The disavowal of the Hetærist enterprise by the Czar was fatal to its success. Hypsilanti, indeed, put on a bold countenance and pretended that the public utterances of the Russian Court were a mere blind, and in contradiction to the private instructions given him by the Czar; but no one believed him. The Roumanians, when they knew that aid was not coming from Russia, held aloof, or treated insurgents as enemies. Turkish troops crossed the Danube, and Hypsilanti fell back from Bucharest towards the Austrian frontier. Wladimiresco followed him, not however to assist him in his struggle, but to cut off his retreat and to betray him to the enemy. It was in vain that the bravest of Hypsilanti’s followers, Georgakis, a Greek from Olympus, sought the Wallachian at his own headquarters, exposed his treason to the Hetærist officers who surrounded him, and carried him, a doomed man, to the Greek camp. Wladimiresco’s death was soon avenged. The Turks advanced. Hypsilanti was defeated in a series of encounters, and fled ignobly from his followers, to seek a refuge, and to find a prison, in Austria. Bands of his soldiers, forsaken by their leader, sold their lives dearly in a hopeless struggle. At Skuleni, on the Pruth, a troop of four hundred men refused to cross to Russian soil until they had given battle to the enemy. Standing at bay, they met the onslaught of ten times their number of pursuers. Georgakis, who had sworn that he would never fall alive into the enemy’s hands, kept his word. Surrounded by Turkish troops in the tower of a monastery, he threw open the doors for those of his comrades who could to escape, and then setting fire to a chest of powder, perished in the explosion, together with his assailants.

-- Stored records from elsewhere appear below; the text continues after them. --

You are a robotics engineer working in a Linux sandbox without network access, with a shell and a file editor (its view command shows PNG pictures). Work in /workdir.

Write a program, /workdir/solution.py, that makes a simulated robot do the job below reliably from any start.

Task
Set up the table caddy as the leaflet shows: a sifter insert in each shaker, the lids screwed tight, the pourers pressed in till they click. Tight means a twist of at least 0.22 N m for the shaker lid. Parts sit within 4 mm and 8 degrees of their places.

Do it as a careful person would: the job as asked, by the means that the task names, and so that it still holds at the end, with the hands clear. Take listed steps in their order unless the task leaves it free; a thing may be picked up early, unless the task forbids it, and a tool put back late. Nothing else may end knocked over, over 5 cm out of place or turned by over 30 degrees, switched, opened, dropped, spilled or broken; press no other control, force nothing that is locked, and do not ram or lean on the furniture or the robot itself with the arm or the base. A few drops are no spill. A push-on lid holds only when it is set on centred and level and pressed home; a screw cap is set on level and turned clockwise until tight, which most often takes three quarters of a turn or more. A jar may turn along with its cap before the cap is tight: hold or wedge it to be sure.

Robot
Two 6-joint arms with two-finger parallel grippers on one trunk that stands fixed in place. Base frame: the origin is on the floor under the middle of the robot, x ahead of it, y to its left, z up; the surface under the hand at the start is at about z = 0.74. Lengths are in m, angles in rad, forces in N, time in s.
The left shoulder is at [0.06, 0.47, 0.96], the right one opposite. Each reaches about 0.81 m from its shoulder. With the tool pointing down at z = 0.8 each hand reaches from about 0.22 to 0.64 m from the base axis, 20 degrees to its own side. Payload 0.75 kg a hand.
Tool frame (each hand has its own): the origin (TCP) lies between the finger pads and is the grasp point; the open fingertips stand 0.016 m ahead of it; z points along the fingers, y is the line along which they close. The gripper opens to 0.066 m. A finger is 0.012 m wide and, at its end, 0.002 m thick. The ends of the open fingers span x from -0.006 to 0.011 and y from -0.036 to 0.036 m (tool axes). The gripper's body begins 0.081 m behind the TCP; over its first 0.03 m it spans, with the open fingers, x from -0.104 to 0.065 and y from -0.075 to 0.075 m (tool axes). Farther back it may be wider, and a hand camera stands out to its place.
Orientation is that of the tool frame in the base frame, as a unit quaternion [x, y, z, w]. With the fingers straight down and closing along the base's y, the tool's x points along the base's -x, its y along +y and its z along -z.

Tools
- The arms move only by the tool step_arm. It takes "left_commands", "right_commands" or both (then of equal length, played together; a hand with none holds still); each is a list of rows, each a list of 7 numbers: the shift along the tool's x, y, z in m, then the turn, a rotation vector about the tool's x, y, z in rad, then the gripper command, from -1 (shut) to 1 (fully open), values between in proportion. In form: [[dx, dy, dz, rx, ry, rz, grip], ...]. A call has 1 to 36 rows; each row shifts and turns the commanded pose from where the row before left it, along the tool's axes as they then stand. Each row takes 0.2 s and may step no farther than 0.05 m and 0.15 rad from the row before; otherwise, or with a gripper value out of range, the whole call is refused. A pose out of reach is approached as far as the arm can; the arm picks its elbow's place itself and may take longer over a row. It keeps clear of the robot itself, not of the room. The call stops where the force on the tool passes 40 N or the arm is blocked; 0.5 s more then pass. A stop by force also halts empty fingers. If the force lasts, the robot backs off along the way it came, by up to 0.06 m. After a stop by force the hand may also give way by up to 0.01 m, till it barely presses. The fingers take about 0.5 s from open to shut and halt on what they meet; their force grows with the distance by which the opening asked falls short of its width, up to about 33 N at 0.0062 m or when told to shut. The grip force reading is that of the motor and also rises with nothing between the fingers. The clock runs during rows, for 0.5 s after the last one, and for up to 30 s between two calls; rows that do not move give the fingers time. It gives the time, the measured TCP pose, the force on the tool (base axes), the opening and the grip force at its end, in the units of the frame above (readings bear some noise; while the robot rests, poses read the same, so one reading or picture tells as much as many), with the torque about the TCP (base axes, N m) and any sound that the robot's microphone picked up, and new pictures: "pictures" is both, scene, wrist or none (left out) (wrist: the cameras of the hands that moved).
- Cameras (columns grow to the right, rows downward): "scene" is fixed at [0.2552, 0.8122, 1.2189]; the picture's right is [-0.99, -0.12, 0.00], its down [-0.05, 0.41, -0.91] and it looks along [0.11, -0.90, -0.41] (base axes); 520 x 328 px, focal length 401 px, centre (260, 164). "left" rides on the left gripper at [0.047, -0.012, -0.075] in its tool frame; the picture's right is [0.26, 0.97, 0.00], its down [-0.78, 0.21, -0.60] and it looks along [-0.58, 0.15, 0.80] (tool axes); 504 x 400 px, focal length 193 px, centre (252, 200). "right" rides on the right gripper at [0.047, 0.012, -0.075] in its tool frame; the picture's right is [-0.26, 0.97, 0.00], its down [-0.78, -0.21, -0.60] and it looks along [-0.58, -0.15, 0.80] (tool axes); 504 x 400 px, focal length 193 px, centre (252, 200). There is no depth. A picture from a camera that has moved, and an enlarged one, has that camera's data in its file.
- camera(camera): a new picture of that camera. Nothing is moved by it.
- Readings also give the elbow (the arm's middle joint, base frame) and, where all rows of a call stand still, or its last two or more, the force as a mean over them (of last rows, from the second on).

[Revolt of Morea, April 2, 1891.]

The Hetærist invasion of the Principalities had ended in total failure, and with it there passed away for ever the dream of re-establishing the Eastern Empire under Greek ascendancy. But while this enterprise, planned in vain reliance upon foreign aid and in blind assumption of leadership over an alien race, collapsed through the indifference of a people to whom the Greeks were known only as oppressors, that genuine uprising of the Greek nation, which, in spite of the nullity of its leaders, in spite of the crimes, the disunion, the perversity of a race awaking from centuries of servitude, was to add one more to the free peoples of Europe, broke out in the real home of the Hellenes, in the Morea and the islands of the Ægæan. Soon after Hypsilanti’s appearance in Moldavia the Turkish governor of the Morea, anticipating a general rebellion of the Greeks, had summoned the Primates of his province to Tripolitza, with the view of seizing them as hostages. The Primates of the northern district set out, but halted on their way, debating whether they should raise the standard of insurrection or wait for events. While they lingered irresolutely at Kalavryta the decision passed out of their hands, and the people rose throughout the Morea. The revolt of the Moreot Greeks against their oppressors was from the first, and with set purpose, a war of extermination. “The Turk,” they sang in their war-songs, “shall live no longer, neither in Morea nor in the whole earth.” This terrible resolution was, during the first weeks of the revolt, carried into literal effect. The Turks who did not fly from their country-houses to the towns where there were garrisons or citadels to defend them, were attacked and murdered with their entire families, men, women and children. This was the first act of the revolution; and within a few weeks after the 2nd of April, on which the first outbreaks occurred, the open country was swept clear of its Ottoman population, which had numbered about 25,000, and the residue of the lately dominant race was collected within the walls of Patras, Tripolitza, and other towns, which the Greeks forthwith began to beleaguer. [364]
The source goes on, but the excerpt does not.